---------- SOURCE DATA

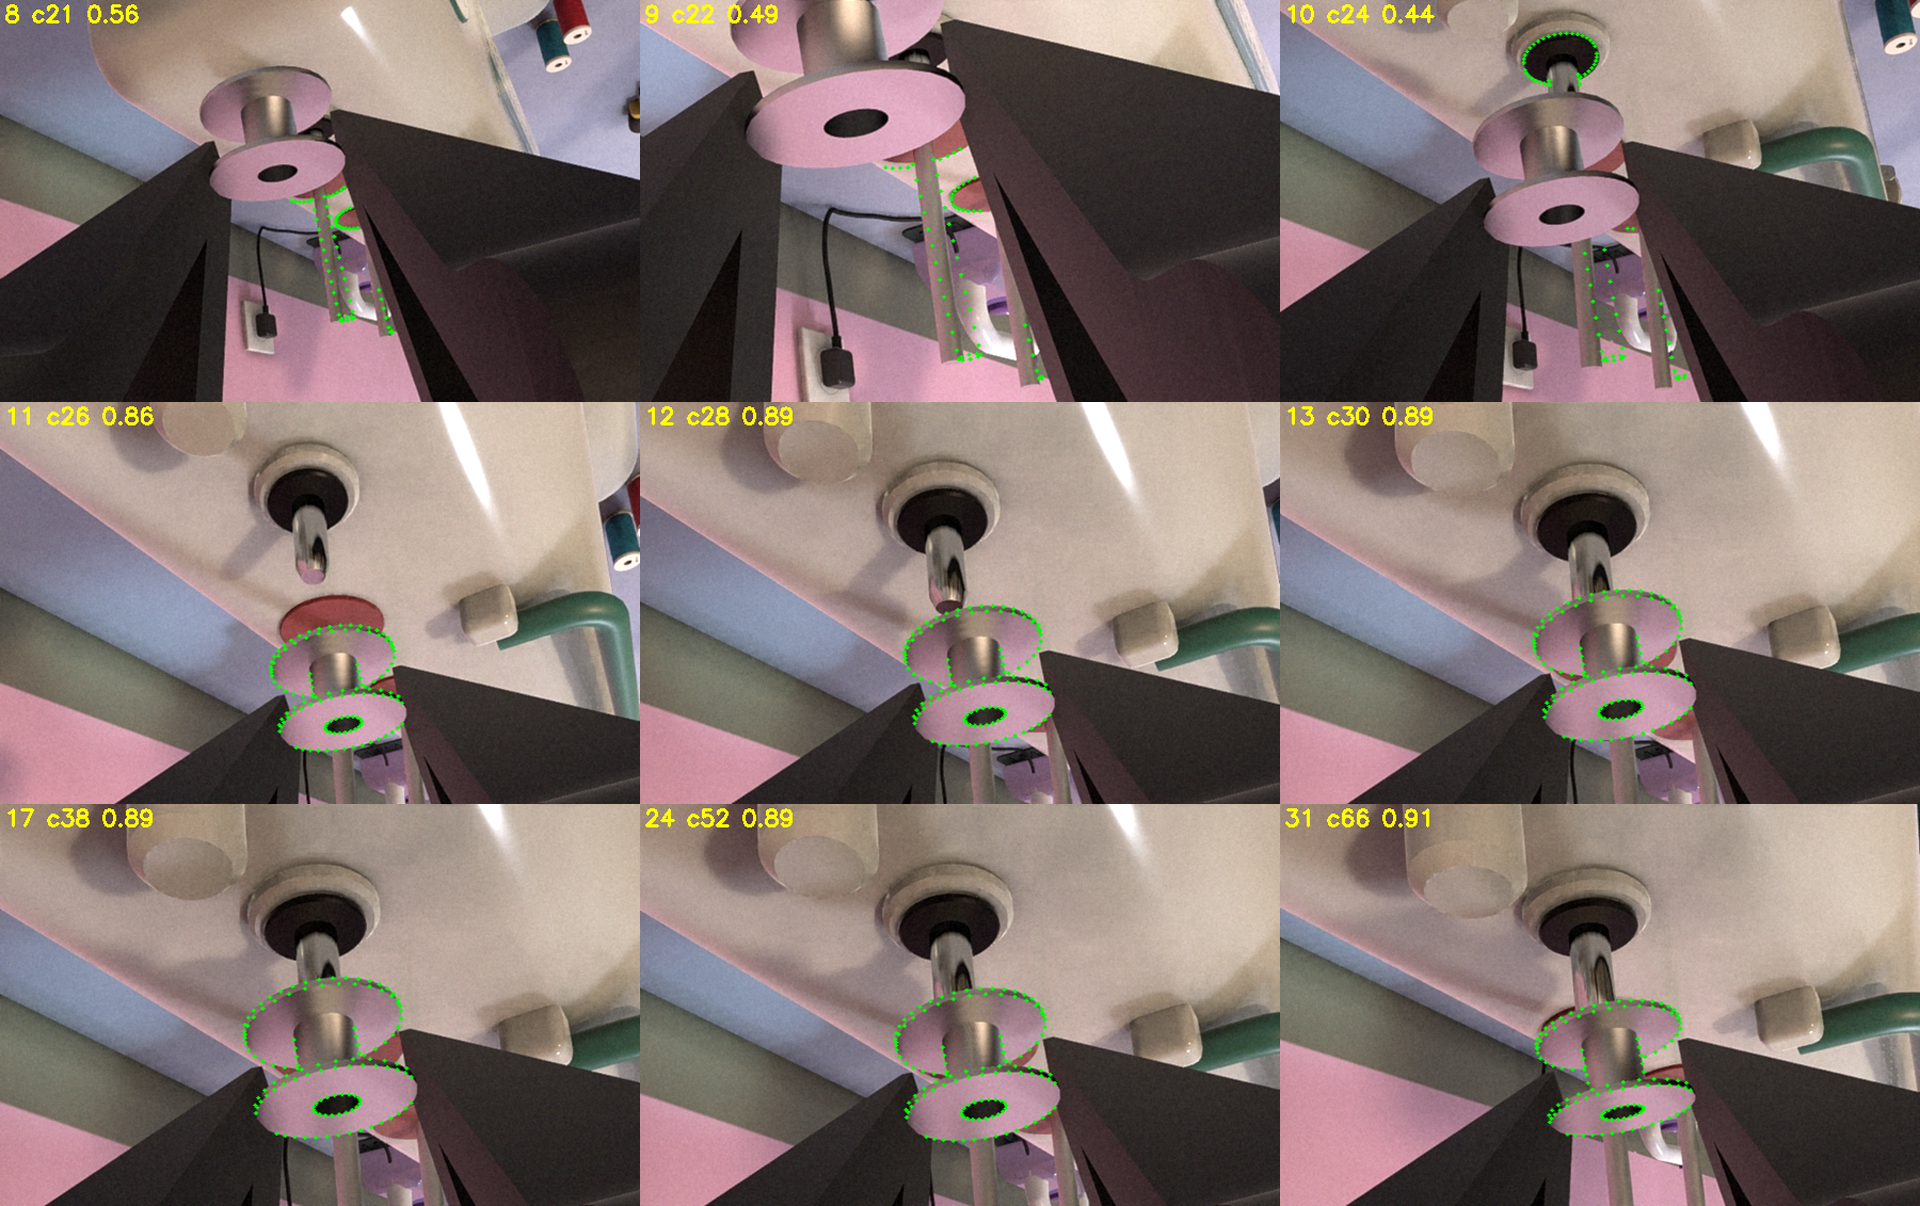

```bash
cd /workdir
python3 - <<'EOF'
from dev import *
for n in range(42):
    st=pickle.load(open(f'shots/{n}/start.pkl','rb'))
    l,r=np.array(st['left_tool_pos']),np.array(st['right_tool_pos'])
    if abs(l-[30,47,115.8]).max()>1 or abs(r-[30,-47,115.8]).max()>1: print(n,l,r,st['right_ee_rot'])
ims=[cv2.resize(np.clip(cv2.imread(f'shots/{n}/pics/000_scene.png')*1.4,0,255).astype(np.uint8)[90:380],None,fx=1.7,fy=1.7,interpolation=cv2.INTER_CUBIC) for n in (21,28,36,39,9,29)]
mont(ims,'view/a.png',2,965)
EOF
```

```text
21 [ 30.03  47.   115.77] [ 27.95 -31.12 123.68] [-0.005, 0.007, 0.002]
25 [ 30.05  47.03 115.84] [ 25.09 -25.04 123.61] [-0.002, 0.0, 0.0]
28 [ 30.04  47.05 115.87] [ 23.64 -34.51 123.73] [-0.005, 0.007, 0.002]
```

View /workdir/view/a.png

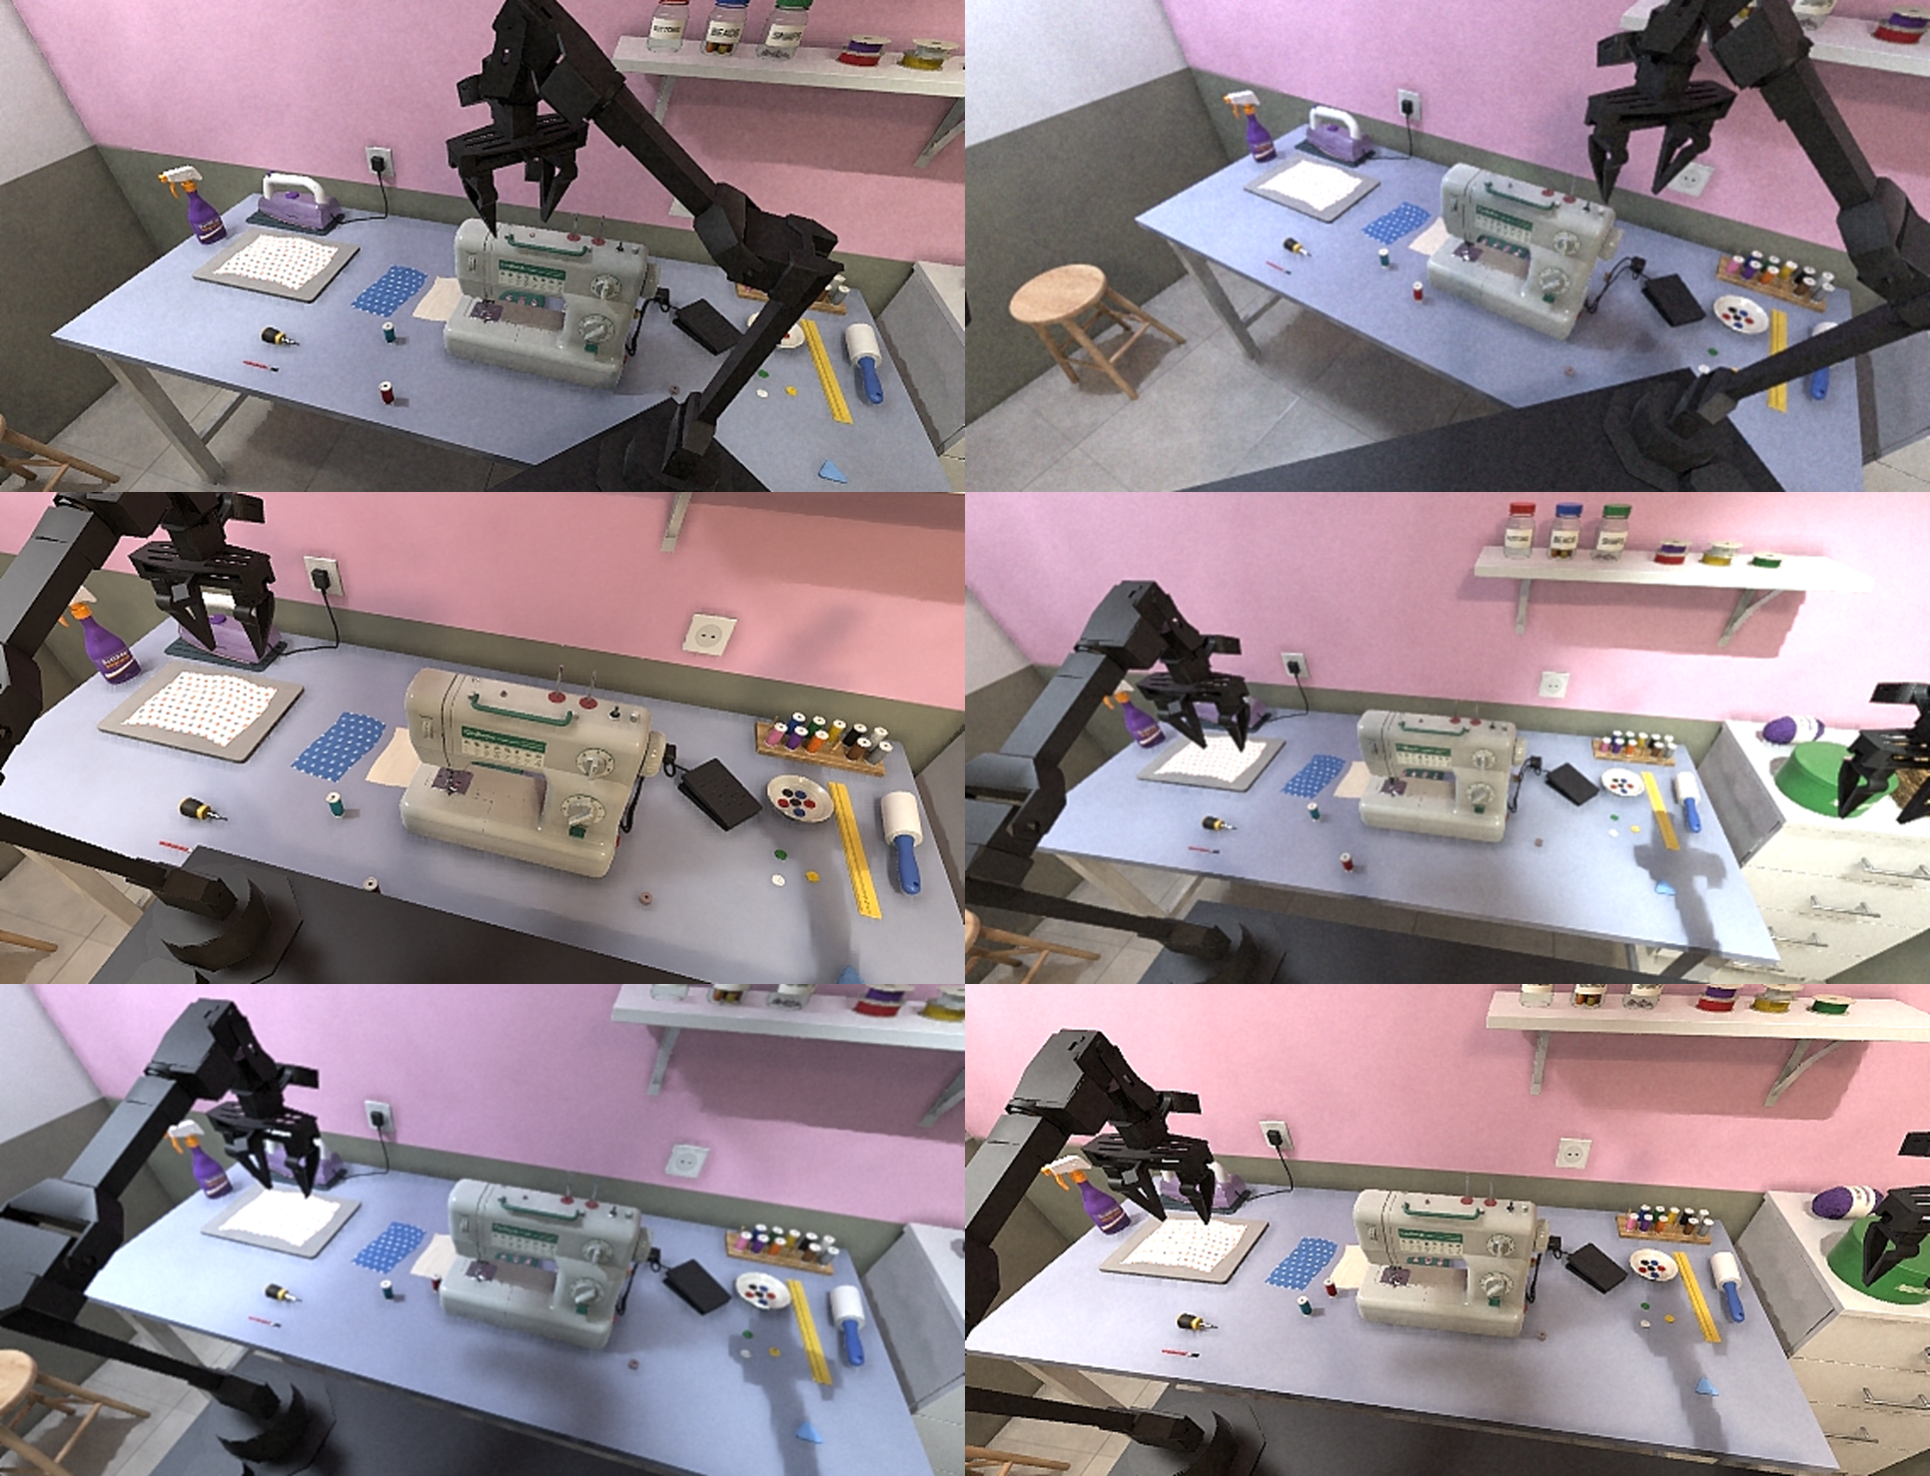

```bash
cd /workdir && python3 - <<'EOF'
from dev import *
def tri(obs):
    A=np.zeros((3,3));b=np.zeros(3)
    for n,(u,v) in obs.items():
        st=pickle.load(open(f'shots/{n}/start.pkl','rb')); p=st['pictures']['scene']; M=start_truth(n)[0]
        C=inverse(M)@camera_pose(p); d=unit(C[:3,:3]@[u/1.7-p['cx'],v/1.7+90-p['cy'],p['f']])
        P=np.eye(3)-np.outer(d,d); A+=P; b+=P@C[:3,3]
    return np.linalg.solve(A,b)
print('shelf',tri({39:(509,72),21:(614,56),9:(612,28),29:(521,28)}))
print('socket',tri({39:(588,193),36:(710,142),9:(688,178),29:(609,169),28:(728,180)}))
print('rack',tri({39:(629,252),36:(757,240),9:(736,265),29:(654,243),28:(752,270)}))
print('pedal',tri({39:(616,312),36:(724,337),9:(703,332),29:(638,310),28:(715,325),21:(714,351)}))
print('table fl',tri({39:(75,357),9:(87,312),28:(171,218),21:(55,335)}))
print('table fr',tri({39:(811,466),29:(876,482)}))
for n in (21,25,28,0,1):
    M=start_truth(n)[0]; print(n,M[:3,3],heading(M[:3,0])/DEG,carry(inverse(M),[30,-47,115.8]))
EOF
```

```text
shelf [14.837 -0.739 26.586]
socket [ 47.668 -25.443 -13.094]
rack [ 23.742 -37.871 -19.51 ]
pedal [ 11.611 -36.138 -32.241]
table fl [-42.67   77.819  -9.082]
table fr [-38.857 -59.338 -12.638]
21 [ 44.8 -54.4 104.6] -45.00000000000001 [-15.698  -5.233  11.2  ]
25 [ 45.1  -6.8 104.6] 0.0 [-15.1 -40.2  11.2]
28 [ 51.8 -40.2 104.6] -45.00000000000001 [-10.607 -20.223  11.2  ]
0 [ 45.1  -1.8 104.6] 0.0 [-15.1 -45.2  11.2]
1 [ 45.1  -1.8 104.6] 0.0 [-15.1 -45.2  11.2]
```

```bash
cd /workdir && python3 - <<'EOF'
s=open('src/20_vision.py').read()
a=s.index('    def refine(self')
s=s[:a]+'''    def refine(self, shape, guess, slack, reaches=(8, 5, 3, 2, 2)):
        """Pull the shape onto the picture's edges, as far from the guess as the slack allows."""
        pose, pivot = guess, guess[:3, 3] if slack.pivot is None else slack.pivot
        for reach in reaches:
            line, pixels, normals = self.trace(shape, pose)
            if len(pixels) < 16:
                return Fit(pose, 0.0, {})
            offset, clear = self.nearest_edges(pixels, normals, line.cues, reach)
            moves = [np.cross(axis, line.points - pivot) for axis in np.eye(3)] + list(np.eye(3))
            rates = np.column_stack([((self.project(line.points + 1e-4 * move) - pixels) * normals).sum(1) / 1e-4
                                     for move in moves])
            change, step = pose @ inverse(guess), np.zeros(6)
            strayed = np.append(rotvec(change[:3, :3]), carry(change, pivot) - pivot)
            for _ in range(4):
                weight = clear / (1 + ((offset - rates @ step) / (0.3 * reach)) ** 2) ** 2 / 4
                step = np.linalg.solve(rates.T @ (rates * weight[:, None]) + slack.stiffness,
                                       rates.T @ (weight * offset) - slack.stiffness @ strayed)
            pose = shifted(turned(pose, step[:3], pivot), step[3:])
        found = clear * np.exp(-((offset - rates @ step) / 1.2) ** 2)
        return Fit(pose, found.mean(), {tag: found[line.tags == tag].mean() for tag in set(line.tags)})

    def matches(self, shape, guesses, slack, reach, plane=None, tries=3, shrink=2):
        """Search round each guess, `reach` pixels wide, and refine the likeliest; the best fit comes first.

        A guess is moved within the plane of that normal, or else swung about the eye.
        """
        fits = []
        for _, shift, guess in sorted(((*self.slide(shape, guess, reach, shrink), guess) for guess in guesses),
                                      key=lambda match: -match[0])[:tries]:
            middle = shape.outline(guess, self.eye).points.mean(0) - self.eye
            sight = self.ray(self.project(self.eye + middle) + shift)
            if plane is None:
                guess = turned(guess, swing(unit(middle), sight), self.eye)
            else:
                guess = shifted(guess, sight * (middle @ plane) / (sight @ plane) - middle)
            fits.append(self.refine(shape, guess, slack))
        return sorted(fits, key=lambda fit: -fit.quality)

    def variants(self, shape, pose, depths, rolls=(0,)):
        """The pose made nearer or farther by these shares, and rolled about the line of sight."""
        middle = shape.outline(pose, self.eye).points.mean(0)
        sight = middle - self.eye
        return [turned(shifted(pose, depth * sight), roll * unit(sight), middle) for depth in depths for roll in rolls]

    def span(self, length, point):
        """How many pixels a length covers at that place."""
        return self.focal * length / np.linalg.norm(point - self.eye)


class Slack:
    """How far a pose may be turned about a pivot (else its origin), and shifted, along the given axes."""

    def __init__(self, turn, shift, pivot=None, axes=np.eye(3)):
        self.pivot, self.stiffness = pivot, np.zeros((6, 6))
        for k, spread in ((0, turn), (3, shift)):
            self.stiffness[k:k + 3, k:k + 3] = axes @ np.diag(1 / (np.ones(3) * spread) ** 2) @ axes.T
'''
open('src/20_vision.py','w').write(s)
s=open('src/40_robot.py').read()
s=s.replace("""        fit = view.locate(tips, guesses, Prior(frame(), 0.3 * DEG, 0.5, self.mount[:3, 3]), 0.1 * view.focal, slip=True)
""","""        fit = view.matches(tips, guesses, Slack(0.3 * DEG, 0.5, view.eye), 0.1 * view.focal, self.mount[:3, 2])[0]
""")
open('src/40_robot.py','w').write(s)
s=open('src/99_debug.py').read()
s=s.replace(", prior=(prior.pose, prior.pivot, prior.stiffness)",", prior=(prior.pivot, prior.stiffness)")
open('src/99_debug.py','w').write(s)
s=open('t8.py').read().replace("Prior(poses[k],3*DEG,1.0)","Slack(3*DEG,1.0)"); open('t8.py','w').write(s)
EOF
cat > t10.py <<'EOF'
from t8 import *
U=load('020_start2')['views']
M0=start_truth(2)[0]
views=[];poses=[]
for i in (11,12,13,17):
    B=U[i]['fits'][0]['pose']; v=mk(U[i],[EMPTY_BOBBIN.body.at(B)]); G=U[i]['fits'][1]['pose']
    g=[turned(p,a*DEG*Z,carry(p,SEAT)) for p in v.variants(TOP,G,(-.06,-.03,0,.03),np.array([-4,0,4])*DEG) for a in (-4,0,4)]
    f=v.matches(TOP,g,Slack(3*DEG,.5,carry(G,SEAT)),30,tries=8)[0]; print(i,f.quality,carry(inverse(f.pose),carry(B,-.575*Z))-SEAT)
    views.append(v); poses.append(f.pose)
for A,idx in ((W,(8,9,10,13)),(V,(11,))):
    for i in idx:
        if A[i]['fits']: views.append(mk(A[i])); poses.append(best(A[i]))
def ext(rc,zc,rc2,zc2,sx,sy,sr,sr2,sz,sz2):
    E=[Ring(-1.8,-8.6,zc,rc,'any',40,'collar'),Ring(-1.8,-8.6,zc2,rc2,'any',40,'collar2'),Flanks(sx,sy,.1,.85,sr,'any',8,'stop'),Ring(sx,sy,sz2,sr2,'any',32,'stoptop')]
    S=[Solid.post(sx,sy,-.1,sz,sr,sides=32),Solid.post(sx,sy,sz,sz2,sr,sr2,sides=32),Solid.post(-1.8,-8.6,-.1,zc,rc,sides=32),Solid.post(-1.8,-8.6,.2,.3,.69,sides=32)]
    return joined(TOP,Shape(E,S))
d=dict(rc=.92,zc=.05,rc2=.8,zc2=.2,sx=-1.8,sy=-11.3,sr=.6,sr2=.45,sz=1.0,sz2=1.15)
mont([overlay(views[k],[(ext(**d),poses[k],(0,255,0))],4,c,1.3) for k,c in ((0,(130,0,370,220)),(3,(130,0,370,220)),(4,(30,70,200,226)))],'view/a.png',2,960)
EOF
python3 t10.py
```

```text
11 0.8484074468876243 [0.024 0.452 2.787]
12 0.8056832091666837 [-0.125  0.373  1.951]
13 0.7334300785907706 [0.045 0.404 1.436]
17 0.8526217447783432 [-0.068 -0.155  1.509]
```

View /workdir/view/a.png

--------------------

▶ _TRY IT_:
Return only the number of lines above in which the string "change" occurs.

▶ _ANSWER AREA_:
2